BACKGROUND: Studies have shown signal intensity (SI) changes in the brains of children exposed to repeated doses of a gadolinium-based contrast agent (GBCA). HYPOTHESIS: The trajectory of changes in relative dentate nucleus (DN) and globus pallidus (GP) SI in children receiving multiple doses of GBCA will alter when switched from linear to macrocyclic agents. STUDY TYPE: Retrospective longitudinal. POPULATION: Thirty-five children, age range 0.5-17.0 years, undergoing brain tumor follow-up between 2006 and 2017. FIELD STRENGTH/SEQUENCE: Unenhanced T1 WI, serial scans at both 1.5T and 3T. ASSESSMENT: Regions of interest were drawn on DN, GP, and SIs normalized to middle cerebellar peduncle (DN/MCP) and cerebral white matter (GP/CWM), respectively. A change in SI ratios as a function of dose (slope gradient) calculated according to the type of contrast agent received: linear only, macrocyclic only, or switchover from linear to macrocyclic.
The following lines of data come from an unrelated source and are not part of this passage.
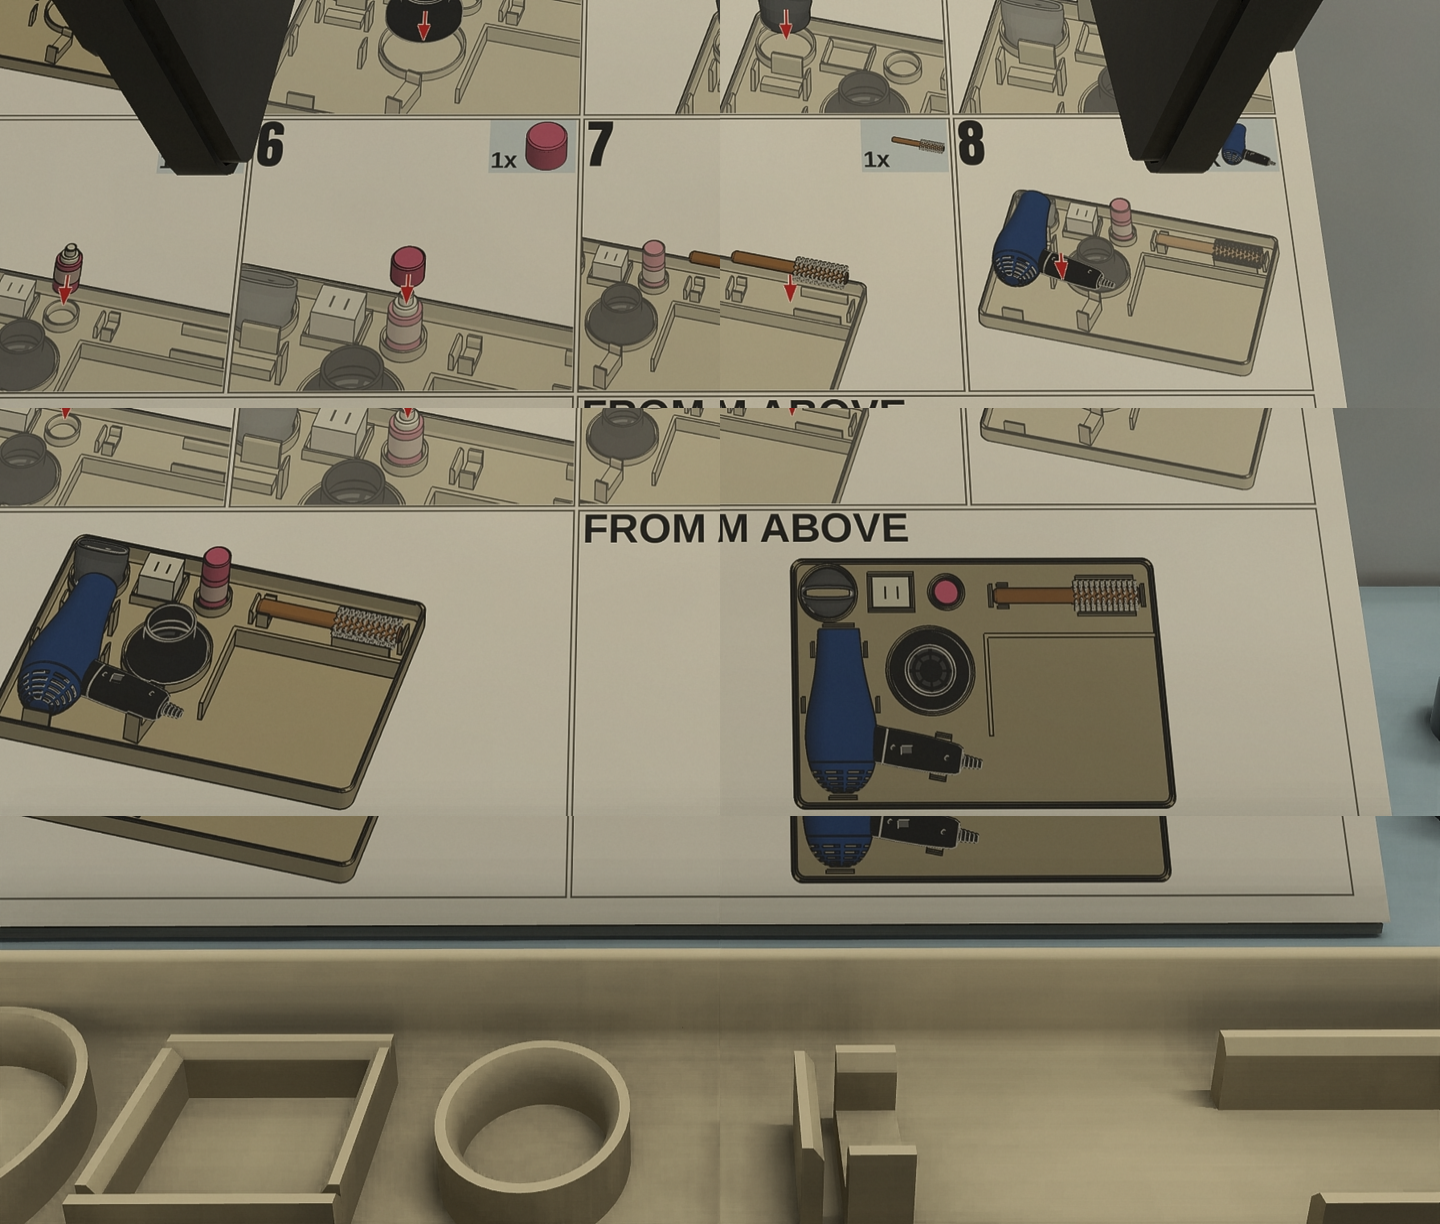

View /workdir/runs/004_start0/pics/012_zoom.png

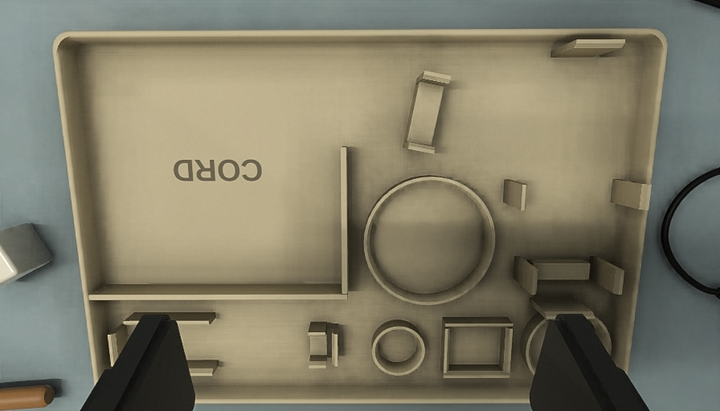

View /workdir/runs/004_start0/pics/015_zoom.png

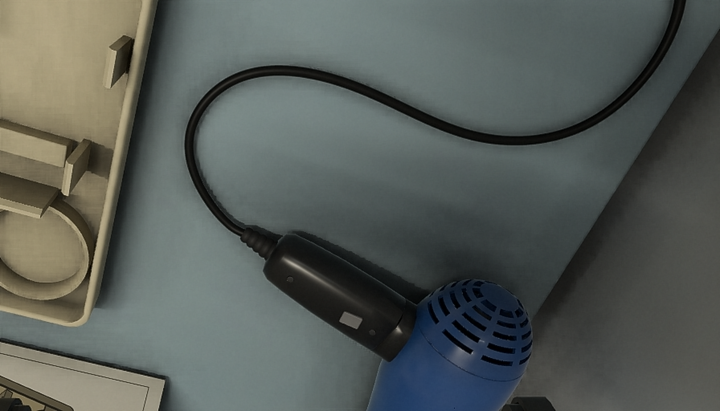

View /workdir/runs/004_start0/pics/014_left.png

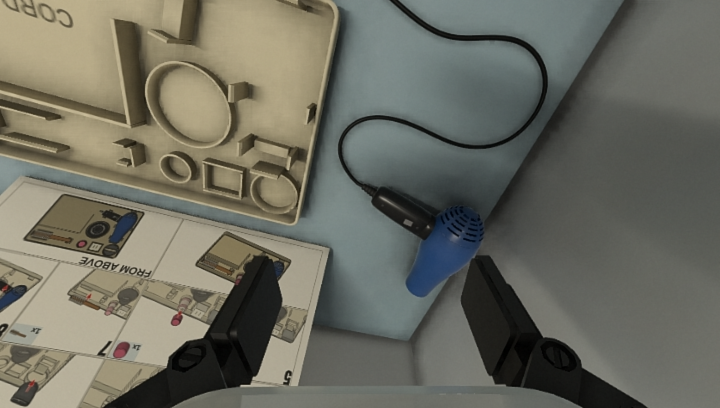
For the latter, gradients were compared before and after switchover. The effect of anticancer treatment on slope gradient was tested. STATISTICAL TESTS: One-sample t-test or Mann-Whitney U-test for slope gradients differing from zero. Independent samples t-tests to compare slope gradient groups. Paired sample t-tests to compare slope gradients before and after switchover. RESULTS: A significant (P < 0.05) increase in SI ratio was observed following multiple doses of linear but not macrocyclic agents: mean percentage increase per dose in SI was 0.063% vs. -0.034% for DN/MCP, and 0.078% vs. 0.004% for GP/CWM ratios. A significant (P < 0.05) change of SI trajectory in the DN/MCP ratio was demonstrated when switching from a linear to macrocyclic agent. There was no difference in SI trajectory between patients who had anticancer therapies and those who did not, DN/MCP P = 0.740; GP/BWM P = 0.694. DATA CONCLUSION: Switching from linear to macrocyclic gadolinium-based contrast agents seems to halt the relative T1 signal increase in deep gray matter in children. Anticancer treatments appeared to have no impact on the trajectory of T1 SI. LEVEL OF EVIDENCE: 4 Technical Efficacy: Stage 3 J. Magn. Reson. Imaging 2020;51:288-295.